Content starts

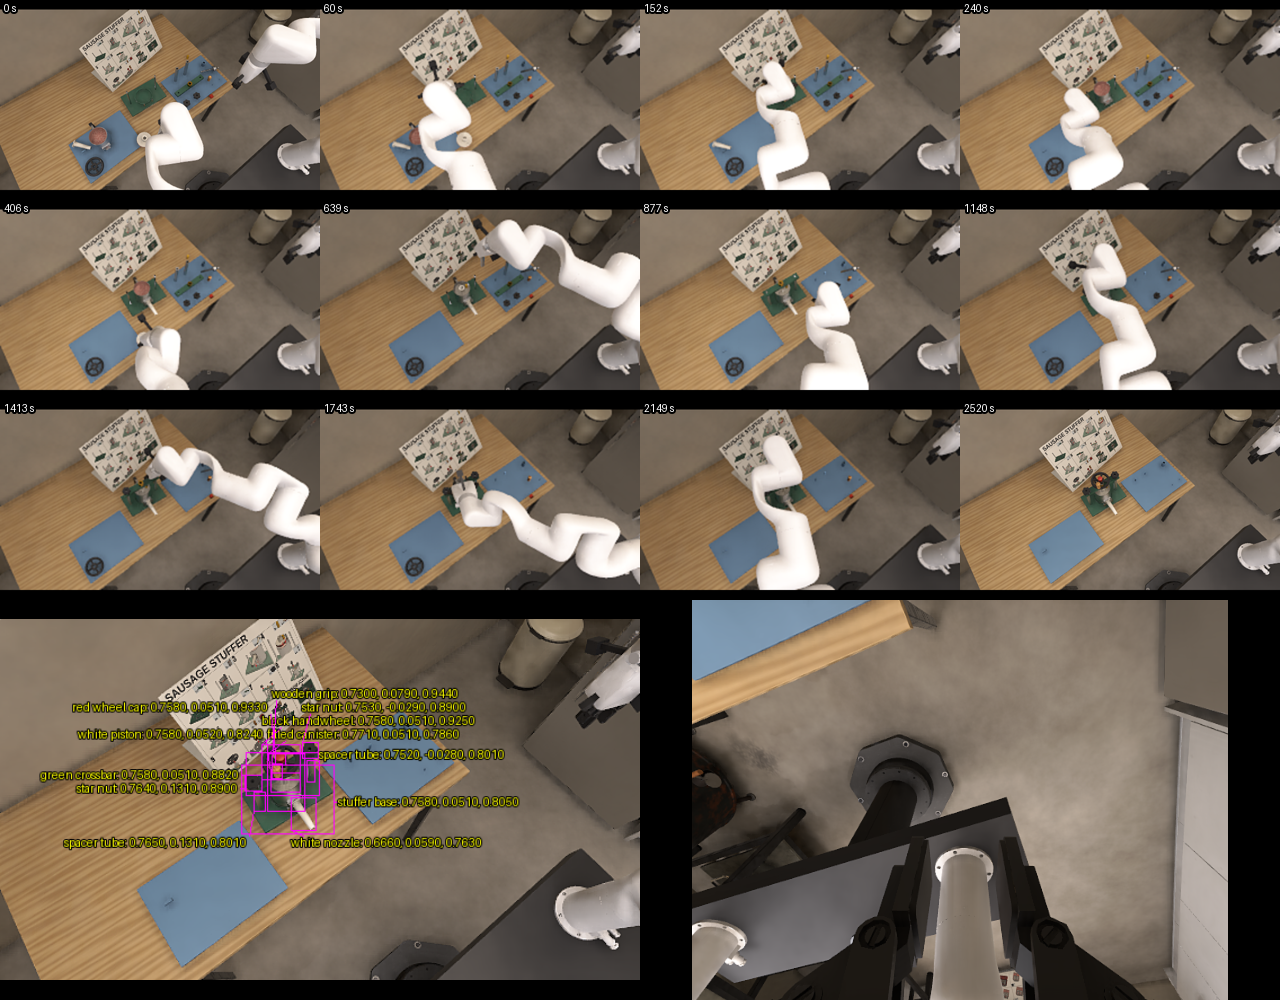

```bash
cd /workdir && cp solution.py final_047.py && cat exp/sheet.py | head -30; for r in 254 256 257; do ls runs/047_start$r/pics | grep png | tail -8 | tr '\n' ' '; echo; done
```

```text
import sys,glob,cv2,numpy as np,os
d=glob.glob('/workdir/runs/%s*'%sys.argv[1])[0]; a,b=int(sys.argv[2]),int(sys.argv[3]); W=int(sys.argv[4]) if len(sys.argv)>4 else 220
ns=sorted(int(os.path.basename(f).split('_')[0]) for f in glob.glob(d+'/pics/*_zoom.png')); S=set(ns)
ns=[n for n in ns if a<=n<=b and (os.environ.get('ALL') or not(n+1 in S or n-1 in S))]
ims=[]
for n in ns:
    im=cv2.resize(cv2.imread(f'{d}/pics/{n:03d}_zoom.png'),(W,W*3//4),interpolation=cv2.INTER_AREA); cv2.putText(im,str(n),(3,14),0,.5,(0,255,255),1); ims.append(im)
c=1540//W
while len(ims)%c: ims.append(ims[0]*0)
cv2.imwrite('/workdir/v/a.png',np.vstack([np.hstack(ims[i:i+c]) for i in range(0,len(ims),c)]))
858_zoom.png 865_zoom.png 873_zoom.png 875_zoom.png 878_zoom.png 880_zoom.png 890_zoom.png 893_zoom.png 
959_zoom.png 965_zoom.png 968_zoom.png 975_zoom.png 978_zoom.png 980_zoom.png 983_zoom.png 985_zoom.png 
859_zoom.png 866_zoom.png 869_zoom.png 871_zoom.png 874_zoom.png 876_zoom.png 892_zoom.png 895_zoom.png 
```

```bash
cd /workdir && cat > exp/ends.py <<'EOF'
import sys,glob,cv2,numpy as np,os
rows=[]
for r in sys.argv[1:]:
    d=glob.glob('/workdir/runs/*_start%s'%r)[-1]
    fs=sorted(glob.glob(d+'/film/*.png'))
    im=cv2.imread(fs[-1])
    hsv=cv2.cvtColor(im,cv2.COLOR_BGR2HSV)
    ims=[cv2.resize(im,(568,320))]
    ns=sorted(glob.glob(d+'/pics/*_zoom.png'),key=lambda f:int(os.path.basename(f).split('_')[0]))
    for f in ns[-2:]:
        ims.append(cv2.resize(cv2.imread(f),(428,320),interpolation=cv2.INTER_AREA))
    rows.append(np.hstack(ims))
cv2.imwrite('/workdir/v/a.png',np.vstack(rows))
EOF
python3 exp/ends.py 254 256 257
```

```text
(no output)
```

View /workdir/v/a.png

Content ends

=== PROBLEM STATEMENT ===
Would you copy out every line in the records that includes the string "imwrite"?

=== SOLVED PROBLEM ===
cv2.imwrite('/workdir/v/a.png',np.vstack([np.hstack(ims[i:i+c]) for i in range(0,len(ims),c)]))
cv2.imwrite('/workdir/v/a.png',np.vstack(rows))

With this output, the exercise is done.